I should have had a chapter in that book telling you to buy your house now, even if you were still in junior high. Student loans aren’t the big problem in most young physicians’ financial lives. Their house/mortgage is.
More information here:
How to Buy a House the Right Way
How to Help Your Child Buy a Home
The Burnout Crisis
You know what else I missed while penning that book 12 years ago? How big a deal burnout would be. I recently had a discussion with a surgeon almost my age. He had been totally burned out, and the solution ended up being a change in the employment situation to one where he (and his spouse) were paid 1/3 less (at least initially) to regain control over their work environment and to exit a toxic one. This isn’t uncommon. In fact, it might be the norm to have burnout by mid-career.
Look at this chart from a recent Medscape survey.

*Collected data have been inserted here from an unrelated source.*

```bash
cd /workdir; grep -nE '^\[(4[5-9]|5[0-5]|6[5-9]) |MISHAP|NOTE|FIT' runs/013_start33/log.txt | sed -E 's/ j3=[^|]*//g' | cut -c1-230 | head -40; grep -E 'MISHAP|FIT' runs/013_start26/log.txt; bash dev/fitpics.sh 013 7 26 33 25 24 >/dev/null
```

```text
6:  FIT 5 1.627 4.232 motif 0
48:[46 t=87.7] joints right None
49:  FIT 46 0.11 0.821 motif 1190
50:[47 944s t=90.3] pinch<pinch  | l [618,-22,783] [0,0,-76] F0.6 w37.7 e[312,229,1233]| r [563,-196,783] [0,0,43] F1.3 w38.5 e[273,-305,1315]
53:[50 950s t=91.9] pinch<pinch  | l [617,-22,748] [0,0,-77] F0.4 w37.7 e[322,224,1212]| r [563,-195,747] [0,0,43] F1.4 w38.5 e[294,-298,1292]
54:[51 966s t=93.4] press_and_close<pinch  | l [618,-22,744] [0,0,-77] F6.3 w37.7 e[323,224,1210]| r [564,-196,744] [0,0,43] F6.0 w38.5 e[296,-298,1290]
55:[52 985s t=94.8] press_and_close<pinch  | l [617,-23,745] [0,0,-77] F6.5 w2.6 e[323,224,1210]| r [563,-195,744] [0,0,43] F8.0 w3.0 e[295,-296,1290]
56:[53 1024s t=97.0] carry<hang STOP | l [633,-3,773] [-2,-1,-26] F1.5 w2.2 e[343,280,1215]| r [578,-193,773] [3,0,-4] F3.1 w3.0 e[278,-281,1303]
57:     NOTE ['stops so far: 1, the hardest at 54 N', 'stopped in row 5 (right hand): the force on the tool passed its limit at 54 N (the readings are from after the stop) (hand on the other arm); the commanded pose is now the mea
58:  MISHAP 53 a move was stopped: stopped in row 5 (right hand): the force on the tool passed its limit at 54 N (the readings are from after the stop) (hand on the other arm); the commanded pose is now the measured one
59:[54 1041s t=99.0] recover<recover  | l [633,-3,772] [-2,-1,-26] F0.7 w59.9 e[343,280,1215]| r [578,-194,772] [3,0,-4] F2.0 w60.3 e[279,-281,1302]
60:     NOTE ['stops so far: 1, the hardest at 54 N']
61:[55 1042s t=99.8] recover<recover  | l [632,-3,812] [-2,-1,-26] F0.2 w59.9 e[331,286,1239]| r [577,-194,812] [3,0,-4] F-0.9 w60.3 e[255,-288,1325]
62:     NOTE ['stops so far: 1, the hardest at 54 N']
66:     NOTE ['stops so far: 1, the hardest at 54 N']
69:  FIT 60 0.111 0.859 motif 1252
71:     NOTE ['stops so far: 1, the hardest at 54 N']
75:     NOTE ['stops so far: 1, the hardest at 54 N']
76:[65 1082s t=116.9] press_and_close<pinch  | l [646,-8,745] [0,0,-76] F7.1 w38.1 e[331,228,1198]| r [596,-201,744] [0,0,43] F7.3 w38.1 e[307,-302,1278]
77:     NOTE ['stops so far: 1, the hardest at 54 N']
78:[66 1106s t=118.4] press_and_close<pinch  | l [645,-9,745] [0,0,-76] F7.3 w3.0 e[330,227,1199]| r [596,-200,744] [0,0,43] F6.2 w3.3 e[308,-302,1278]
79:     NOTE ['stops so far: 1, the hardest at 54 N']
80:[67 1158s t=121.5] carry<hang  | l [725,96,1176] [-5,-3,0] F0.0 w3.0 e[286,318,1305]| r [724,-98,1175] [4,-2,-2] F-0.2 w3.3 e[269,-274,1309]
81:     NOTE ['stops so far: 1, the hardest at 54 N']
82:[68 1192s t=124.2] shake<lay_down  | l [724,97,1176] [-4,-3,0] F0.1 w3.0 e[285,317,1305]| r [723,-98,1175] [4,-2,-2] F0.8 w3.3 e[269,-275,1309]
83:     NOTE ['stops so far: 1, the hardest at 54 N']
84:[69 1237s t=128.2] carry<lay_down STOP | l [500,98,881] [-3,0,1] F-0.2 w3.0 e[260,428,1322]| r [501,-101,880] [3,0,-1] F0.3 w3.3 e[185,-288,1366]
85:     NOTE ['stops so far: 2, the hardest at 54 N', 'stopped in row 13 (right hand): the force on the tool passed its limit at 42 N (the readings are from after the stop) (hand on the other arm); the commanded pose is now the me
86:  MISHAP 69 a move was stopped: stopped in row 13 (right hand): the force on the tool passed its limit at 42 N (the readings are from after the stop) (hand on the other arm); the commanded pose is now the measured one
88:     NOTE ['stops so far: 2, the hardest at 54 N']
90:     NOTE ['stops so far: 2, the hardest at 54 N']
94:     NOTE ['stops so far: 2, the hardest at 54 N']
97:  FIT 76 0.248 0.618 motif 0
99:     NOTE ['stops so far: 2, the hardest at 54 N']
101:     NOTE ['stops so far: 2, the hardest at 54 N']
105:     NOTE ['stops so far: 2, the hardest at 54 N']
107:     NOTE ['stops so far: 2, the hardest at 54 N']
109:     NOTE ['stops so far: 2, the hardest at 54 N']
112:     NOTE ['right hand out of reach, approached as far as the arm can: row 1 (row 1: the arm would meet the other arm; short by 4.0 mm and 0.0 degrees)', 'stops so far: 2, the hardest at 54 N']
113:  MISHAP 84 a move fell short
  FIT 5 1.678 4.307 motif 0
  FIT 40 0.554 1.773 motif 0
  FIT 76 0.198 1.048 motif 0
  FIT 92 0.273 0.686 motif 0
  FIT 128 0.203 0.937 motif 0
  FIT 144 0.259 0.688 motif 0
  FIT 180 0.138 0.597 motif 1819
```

Burnout is the biggest financial risk to your career. You can insure against disability but not burnout. This has become a much larger focus of what we do here at WCI over the last decade. Half of WCICON content is now about wellness and burnout, and those are often the best attended and most appreciated sessions.
The bottom line is that the Big Squeeze showed up after all, and being financially prepared for it was a good move. But the Big Squeeze wasn’t between dropping income and student loans. It was between housing costs and burnout.
What do you think? What have been the biggest financial challenges of your career? How big a role have maintaining income, dealing with student loans, buying housing, and staving off burnout taken?